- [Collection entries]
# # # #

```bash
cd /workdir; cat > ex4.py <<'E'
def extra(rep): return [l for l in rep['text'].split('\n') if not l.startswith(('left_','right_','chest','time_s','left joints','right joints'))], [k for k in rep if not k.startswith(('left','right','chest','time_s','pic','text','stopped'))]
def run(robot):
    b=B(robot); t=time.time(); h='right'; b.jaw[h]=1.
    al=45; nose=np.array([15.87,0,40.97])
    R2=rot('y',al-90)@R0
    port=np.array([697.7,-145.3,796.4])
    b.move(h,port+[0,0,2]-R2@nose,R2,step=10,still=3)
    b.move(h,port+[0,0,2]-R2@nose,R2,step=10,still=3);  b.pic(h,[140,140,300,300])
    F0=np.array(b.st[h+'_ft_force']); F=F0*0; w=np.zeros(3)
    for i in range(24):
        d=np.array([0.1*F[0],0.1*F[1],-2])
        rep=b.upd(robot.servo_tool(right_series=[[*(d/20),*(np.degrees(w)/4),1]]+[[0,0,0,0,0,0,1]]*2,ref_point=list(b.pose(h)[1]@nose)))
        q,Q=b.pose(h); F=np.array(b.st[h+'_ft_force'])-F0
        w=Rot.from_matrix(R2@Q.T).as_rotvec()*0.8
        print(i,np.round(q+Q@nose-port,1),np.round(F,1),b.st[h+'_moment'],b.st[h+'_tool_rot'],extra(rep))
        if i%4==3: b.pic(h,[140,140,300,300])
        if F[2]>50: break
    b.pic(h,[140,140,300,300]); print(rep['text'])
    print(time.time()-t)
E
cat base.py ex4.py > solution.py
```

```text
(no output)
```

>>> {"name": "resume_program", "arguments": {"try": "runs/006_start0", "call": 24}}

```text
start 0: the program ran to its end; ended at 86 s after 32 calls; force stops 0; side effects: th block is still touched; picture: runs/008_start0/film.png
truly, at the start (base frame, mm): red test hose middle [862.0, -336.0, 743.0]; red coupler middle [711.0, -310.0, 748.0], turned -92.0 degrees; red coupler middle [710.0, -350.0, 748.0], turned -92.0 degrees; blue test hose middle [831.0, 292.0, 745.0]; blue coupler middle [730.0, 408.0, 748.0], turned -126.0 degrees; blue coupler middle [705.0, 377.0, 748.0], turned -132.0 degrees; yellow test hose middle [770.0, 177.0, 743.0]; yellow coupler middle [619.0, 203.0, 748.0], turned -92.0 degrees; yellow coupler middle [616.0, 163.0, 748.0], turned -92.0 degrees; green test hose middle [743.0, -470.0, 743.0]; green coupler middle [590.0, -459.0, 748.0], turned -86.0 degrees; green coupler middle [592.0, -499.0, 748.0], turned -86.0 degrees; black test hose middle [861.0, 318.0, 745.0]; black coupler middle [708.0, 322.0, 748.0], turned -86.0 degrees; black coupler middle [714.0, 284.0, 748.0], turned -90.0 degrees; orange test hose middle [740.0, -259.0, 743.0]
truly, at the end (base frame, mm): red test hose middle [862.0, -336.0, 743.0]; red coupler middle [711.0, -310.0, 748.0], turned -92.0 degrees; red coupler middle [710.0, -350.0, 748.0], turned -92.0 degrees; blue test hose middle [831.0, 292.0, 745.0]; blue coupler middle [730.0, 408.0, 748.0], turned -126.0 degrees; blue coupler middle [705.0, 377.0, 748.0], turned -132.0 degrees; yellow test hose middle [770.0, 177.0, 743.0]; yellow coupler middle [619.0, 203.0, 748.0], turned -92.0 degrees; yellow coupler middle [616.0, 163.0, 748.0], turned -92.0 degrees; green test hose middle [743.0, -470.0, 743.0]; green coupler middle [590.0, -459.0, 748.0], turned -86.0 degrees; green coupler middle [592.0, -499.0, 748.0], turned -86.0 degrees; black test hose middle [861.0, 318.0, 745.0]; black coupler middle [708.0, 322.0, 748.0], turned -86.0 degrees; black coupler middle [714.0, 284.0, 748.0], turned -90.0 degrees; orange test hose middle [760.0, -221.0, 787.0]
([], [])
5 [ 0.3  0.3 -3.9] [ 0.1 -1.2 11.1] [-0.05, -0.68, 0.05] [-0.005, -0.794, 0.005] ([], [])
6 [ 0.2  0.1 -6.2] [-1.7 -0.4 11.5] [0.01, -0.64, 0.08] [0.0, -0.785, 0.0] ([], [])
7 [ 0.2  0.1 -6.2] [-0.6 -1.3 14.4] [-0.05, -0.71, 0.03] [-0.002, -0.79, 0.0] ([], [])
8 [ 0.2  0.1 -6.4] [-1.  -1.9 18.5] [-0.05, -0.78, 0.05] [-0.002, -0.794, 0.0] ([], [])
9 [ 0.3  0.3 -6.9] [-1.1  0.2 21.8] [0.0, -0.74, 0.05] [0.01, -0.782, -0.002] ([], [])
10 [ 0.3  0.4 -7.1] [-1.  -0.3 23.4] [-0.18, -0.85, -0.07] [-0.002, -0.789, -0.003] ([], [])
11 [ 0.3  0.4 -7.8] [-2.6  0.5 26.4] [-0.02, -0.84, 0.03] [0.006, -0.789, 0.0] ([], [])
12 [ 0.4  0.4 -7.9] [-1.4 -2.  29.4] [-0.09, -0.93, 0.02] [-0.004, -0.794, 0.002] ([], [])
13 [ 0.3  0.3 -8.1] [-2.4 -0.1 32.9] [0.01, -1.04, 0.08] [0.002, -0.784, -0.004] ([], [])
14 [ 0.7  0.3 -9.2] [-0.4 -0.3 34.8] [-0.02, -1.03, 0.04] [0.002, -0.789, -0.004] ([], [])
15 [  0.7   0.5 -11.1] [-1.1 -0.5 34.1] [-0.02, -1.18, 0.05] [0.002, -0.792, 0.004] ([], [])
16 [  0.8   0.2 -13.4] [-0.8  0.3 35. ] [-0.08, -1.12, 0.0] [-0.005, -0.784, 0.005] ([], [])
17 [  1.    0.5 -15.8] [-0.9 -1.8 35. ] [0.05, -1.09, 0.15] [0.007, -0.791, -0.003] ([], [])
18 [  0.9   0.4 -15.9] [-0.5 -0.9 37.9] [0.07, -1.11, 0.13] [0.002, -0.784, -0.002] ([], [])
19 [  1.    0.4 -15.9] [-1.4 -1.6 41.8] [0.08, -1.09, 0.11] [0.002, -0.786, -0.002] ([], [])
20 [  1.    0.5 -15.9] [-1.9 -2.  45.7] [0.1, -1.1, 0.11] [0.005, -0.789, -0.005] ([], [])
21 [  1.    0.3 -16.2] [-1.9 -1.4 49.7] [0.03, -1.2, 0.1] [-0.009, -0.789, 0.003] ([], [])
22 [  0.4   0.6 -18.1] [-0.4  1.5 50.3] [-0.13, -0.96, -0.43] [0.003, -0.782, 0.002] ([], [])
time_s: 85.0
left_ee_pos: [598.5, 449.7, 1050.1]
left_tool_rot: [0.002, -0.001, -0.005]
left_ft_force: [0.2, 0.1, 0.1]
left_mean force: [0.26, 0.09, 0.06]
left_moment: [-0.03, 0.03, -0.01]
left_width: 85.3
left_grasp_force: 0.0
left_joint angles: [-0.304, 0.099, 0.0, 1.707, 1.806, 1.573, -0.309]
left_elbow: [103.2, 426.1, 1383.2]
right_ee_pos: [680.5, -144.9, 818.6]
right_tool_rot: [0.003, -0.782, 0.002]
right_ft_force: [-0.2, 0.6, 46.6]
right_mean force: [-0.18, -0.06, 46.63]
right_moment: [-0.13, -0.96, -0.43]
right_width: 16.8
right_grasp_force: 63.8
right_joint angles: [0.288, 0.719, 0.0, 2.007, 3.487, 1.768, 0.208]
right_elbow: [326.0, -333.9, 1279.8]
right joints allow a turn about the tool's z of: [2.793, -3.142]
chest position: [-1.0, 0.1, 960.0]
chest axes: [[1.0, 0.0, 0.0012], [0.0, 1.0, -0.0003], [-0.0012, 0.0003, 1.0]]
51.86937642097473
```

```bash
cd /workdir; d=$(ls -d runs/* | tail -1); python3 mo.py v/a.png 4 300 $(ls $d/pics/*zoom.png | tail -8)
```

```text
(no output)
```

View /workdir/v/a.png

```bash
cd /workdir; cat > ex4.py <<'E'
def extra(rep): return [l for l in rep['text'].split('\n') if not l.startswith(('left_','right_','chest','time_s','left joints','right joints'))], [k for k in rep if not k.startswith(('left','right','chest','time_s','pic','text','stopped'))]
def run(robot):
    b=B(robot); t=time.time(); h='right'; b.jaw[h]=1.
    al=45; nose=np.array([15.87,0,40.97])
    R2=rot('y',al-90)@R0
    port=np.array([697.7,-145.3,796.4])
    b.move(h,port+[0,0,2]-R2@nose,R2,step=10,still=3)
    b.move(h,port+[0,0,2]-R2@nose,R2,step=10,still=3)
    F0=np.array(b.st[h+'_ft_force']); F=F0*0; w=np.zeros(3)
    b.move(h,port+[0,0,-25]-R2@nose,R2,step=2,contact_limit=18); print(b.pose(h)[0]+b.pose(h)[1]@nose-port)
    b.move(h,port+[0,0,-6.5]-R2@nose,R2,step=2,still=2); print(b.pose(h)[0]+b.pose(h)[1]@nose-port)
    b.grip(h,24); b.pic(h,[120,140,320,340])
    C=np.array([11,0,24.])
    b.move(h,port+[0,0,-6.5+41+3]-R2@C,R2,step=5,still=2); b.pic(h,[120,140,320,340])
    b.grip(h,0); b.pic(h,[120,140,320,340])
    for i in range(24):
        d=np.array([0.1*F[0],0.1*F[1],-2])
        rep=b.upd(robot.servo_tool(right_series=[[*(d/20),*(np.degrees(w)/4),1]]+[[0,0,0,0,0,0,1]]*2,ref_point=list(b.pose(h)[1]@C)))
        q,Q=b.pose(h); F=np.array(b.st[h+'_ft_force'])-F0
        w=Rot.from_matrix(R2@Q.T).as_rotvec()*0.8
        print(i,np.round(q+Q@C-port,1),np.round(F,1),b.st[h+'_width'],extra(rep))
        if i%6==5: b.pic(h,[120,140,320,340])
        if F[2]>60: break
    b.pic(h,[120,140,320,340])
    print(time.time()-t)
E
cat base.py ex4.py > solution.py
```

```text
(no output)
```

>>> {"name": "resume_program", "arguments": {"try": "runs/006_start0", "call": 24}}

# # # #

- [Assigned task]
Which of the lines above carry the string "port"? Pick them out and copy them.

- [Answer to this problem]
    port=np.array([697.7,-145.3,796.4])
    b.move(h,port+[0,0,2]-R2@nose,R2,step=10,still=3)
    b.move(h,port+[0,0,2]-R2@nose,R2,step=10,still=3);  b.pic(h,[140,140,300,300])
        print(i,np.round(q+Q@nose-port,1),np.round(F,1),b.st[h+'_moment'],b.st[h+'_tool_rot'],extra(rep))
    port=np.array([697.7,-145.3,796.4])
    b.move(h,port+[0,0,2]-R2@nose,R2,step=10,still=3)
    b.move(h,port+[0,0,2]-R2@nose,R2,step=10,still=3)
    b.move(h,port+[0,0,-25]-R2@nose,R2,step=2,contact_limit=18); print(b.pose(h)[0]+b.pose(h)[1]@nose-port)
    b.move(h,port+[0,0,-6.5]-R2@nose,R2,step=2,still=2); print(b.pose(h)[0]+b.pose(h)[1]@nose-port)
    b.move(h,port+[0,0,-6.5+41+3]-R2@C,R2,step=5,still=2); b.pic(h,[120,140,320,340])
        print(i,np.round(q+Q@C-port,1),np.round(F,1),b.st[h+'_width'],extra(rep))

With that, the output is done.